Of course, we hope microfinance is succeeding with flying colors on development-as-impact. But for those who would learn from it, the history of foreign aid teaches humility. And the limits to human understanding of social phenomena like the provision of microfinance are more severe than many realize. The impact of outsiders' aid is rarely so dramatic as to be easily measured. In the face of such limits, we will often need to fall back on the first two definitions in judging microfinance and comparing it to other things that donors and socially minded investors could do with their money.

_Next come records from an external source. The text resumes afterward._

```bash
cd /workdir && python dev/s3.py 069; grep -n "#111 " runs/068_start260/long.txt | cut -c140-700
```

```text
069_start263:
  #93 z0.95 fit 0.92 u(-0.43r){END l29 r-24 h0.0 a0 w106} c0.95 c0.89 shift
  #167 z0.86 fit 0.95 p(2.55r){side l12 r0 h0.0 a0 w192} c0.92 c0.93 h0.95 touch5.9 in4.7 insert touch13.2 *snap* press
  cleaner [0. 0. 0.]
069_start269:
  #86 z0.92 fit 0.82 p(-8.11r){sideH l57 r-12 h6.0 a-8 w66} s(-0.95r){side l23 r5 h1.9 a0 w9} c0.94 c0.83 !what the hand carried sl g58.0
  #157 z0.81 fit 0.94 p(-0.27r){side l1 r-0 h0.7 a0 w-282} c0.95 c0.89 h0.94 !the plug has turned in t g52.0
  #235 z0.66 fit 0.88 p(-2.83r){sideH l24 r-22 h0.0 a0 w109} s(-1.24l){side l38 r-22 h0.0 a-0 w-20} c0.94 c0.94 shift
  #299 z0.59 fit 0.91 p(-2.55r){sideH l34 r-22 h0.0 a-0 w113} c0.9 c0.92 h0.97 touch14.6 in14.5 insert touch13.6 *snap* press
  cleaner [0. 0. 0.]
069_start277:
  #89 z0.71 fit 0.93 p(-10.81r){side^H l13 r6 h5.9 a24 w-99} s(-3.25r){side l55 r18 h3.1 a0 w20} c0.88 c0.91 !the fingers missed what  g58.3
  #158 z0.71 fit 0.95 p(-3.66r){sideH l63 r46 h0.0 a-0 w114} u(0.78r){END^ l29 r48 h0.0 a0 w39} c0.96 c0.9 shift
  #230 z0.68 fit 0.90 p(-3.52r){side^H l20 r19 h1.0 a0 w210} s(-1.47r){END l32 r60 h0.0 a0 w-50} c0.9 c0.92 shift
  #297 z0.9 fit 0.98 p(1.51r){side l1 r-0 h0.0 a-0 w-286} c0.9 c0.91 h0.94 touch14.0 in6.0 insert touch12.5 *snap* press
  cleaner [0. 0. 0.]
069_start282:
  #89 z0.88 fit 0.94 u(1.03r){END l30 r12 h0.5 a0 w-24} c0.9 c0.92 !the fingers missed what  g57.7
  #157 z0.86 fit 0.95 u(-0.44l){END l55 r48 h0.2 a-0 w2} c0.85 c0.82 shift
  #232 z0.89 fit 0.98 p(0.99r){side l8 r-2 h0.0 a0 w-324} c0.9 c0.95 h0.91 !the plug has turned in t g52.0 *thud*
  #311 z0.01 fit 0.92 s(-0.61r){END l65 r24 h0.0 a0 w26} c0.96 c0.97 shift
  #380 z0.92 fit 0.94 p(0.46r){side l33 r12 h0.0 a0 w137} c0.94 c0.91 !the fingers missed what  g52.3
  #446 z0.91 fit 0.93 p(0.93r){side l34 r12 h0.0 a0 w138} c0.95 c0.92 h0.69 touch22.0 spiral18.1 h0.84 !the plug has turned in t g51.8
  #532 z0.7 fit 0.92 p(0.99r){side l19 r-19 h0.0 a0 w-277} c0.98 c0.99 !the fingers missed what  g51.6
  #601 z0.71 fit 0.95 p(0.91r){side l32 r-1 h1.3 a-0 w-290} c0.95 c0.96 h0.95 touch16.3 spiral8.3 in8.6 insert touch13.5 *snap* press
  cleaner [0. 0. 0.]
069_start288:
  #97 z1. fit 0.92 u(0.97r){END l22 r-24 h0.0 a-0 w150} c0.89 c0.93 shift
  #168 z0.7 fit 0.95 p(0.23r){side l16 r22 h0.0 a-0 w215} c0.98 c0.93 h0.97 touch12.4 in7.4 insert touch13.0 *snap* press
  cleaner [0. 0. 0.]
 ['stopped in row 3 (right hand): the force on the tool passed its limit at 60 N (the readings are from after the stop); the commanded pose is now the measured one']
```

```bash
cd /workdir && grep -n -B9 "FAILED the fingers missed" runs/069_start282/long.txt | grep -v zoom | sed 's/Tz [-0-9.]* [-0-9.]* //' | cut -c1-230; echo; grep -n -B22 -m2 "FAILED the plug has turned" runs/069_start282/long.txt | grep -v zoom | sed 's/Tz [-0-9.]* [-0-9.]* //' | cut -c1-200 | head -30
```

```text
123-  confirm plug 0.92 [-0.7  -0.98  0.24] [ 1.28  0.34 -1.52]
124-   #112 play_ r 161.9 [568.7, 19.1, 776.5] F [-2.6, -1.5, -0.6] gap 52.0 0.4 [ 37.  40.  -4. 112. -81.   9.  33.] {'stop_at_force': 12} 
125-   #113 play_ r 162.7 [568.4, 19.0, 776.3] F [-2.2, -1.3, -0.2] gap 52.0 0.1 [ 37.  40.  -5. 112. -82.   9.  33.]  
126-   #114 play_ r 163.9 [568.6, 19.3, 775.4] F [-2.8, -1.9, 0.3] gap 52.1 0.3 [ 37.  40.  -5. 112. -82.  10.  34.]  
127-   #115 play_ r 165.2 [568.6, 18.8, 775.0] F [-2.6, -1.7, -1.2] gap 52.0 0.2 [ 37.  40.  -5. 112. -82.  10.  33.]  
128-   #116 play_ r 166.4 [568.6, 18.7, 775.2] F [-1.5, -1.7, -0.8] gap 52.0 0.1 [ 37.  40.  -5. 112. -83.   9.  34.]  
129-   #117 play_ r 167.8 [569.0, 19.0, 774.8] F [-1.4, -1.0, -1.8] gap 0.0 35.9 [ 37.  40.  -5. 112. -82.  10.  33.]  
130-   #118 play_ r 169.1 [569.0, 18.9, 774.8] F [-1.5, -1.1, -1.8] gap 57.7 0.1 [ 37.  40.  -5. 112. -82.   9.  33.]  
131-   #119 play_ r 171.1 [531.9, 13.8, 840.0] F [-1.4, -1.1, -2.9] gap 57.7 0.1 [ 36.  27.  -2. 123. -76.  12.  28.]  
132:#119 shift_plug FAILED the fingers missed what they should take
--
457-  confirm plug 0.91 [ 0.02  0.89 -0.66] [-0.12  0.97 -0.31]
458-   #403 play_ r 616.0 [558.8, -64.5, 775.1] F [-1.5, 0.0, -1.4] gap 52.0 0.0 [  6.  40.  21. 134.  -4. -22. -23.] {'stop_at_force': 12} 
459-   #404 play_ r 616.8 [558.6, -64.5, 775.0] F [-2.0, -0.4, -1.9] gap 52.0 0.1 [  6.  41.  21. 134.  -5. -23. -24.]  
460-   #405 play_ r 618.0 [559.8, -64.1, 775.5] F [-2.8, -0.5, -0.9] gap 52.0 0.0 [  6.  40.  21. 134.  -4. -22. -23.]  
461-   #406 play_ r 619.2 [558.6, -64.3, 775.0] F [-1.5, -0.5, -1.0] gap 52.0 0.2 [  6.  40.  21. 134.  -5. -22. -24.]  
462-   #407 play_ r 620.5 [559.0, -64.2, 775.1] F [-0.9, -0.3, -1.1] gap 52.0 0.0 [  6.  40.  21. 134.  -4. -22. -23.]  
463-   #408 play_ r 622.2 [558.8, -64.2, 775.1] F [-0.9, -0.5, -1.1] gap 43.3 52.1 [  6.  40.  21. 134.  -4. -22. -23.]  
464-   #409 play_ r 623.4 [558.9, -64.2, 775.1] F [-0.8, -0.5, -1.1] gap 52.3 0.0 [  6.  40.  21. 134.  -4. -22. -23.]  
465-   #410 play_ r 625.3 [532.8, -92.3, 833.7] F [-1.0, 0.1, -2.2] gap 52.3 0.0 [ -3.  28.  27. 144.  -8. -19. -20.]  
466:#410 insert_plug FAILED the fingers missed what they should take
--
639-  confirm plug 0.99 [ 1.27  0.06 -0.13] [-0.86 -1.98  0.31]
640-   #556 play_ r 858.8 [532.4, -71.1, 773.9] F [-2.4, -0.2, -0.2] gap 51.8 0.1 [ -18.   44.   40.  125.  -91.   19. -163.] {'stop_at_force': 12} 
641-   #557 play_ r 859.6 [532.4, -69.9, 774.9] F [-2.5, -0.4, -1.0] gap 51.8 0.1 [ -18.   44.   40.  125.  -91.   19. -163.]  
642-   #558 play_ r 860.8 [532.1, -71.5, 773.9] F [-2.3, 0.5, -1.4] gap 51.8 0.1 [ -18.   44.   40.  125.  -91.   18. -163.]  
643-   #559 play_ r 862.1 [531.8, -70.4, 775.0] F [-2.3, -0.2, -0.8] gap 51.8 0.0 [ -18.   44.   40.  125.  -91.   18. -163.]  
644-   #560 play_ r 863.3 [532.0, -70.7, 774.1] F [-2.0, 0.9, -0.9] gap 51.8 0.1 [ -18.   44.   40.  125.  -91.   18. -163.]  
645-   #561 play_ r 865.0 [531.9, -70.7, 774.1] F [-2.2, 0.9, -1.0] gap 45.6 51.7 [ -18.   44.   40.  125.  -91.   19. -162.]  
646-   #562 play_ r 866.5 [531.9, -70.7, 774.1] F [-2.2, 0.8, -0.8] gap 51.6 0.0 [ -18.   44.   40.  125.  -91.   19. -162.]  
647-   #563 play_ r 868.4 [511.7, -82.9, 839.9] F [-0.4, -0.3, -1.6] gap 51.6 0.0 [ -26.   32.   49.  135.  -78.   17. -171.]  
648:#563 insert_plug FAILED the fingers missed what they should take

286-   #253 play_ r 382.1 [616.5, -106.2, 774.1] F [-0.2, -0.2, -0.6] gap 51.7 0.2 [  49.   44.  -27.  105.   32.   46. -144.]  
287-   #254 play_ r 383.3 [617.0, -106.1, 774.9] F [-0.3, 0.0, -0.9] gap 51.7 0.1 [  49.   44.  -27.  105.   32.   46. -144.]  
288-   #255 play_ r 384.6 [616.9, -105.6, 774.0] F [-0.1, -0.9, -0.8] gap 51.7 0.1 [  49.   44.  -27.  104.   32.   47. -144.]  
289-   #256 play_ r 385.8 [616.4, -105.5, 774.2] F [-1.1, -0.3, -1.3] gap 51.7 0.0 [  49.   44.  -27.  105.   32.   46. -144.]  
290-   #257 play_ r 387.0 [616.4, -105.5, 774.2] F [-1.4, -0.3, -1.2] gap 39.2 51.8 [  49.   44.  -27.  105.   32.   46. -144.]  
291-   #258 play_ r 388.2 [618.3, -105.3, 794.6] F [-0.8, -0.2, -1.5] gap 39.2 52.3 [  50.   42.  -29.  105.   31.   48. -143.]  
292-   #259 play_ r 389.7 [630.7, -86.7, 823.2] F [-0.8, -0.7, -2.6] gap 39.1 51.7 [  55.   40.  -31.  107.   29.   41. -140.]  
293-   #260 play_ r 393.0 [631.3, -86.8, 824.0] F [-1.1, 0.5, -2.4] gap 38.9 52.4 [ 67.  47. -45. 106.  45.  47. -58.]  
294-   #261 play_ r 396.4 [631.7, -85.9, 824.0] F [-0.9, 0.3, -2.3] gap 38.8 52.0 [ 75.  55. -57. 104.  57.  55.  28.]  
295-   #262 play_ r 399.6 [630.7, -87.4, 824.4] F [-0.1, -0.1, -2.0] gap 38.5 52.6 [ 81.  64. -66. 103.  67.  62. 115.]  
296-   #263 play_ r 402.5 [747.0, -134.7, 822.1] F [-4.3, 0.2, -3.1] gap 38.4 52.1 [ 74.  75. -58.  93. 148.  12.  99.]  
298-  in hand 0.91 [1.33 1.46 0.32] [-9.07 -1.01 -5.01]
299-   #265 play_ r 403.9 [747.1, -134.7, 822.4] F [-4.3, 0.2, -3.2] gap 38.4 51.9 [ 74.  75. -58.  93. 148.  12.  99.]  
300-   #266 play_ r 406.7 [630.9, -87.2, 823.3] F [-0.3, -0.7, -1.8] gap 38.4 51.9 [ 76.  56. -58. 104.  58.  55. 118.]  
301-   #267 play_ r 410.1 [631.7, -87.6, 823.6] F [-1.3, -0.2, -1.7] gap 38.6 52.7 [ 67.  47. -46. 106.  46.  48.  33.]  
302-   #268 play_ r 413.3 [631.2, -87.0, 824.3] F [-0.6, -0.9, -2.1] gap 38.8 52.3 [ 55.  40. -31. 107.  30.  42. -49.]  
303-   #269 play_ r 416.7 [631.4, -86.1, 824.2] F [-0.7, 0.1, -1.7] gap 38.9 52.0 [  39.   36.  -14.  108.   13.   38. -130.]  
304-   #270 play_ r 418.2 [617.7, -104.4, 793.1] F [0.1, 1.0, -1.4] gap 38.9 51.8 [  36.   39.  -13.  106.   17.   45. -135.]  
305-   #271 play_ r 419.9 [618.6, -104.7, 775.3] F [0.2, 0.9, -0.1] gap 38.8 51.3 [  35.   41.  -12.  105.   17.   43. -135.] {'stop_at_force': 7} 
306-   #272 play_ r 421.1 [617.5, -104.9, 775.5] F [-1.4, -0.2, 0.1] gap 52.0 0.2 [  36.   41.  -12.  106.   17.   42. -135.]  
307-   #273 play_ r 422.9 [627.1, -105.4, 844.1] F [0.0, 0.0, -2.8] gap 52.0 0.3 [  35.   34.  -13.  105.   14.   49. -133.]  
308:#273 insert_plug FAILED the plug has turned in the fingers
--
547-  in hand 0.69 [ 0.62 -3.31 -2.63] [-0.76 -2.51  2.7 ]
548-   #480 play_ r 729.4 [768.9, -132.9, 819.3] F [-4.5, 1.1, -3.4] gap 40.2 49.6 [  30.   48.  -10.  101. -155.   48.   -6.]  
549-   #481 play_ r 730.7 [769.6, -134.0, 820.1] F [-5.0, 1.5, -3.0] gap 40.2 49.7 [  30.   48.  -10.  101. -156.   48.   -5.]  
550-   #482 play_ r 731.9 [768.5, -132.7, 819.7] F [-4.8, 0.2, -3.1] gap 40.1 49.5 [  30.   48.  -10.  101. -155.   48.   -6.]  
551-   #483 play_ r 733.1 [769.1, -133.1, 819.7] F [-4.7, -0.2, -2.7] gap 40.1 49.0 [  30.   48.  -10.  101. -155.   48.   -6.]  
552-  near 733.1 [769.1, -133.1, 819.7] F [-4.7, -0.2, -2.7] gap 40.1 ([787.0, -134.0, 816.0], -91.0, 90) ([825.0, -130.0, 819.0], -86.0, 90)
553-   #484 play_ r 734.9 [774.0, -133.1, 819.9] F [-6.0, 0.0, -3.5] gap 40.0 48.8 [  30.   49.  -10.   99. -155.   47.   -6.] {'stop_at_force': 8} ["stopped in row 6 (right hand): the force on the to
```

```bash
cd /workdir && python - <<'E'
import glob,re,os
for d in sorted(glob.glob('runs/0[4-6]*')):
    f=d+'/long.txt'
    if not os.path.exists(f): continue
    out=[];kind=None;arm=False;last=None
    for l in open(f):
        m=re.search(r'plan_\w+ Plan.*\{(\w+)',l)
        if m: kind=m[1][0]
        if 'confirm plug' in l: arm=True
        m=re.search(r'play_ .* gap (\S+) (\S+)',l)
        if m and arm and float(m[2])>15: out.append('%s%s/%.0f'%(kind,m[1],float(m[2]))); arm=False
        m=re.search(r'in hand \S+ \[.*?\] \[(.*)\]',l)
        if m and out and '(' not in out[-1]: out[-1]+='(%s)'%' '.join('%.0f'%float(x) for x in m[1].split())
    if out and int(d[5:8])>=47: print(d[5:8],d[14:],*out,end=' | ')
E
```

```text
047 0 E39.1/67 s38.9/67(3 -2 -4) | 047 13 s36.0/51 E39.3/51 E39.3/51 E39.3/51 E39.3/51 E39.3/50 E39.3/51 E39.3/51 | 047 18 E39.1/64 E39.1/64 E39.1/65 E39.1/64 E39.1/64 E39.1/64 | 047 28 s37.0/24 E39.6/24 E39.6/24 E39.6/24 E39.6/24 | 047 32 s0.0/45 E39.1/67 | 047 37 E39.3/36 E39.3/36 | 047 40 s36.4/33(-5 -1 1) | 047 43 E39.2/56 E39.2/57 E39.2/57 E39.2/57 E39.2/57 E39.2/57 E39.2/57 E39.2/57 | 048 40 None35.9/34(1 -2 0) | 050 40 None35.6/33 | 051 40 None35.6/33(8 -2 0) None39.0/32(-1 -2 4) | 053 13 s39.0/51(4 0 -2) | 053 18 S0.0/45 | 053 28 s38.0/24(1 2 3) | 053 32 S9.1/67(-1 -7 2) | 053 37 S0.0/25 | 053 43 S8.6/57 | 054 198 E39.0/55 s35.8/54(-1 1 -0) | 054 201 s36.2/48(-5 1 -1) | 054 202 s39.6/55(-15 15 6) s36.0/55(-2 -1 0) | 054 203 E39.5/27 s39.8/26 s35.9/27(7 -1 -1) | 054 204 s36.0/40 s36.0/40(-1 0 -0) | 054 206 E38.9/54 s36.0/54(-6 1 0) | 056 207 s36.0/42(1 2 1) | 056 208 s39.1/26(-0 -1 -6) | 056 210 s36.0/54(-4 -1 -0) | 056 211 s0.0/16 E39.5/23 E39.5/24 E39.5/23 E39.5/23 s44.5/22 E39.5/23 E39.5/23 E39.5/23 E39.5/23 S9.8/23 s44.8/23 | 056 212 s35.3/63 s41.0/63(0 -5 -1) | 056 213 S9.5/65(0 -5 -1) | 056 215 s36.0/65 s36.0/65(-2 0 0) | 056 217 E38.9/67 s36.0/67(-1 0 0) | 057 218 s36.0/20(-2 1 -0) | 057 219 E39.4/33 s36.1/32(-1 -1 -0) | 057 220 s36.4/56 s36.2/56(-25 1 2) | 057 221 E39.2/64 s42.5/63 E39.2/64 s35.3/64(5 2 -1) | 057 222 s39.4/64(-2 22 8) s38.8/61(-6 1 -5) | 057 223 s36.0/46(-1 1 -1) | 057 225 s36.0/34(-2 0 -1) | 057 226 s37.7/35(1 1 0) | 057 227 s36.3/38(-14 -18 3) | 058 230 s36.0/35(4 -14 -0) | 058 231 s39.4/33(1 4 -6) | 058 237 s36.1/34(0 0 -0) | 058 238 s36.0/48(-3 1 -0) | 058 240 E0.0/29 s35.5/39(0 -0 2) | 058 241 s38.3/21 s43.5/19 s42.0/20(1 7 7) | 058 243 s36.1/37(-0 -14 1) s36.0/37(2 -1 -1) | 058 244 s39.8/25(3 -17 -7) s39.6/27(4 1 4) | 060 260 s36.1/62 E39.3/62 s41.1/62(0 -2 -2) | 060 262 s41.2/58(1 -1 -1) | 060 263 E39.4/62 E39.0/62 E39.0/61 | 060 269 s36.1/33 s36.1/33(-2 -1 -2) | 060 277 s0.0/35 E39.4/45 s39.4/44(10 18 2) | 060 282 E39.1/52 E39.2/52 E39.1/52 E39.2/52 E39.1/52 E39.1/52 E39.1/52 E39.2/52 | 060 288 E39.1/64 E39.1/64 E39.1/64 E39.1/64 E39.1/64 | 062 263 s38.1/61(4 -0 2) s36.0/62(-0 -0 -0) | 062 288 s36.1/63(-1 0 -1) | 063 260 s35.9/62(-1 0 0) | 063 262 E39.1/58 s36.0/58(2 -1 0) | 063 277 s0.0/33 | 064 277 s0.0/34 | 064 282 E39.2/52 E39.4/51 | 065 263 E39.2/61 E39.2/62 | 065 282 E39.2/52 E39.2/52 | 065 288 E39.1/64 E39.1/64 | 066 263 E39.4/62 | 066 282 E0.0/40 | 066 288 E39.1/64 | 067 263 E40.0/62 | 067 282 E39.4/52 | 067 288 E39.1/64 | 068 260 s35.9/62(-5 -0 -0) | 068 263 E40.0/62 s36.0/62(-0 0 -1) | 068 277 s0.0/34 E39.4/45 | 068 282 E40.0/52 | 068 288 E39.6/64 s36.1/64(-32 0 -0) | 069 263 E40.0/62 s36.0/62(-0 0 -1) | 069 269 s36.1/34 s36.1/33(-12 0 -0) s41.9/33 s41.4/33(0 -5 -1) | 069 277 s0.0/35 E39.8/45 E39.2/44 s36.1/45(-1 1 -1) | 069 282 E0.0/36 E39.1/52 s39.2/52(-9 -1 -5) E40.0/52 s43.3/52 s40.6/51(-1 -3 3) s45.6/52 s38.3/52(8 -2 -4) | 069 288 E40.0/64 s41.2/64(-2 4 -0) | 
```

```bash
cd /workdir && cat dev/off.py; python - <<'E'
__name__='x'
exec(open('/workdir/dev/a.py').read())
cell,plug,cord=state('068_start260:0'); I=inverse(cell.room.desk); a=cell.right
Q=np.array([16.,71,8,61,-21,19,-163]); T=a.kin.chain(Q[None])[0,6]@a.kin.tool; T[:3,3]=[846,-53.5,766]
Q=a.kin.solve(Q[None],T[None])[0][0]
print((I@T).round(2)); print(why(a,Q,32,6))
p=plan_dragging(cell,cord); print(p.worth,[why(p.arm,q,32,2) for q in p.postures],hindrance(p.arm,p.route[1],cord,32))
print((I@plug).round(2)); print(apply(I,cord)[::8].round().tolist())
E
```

Falling back on the first two perspectives forces two bottom-line questions, one of fact, one of morality. Compartamos clearly scores high on institution-building. But is it increasing clients' freedom, their financial maneuvering room? Robert Cull, David McKenzie, and Christopher Woodruff found that Mexican micro-entrepreneurs earn 20–33% per month on additional capital -- 790-3000% a year! -- so borrowers may well get ahead even when paying 100%. But that is the average. Tough questions anyone judging Compartamos must ask are: What percentage of clients borrow only to see businesses fall flat, landing them in catastrophic debt trouble? And how low should that number be to make 100%/year credit a good thing overall?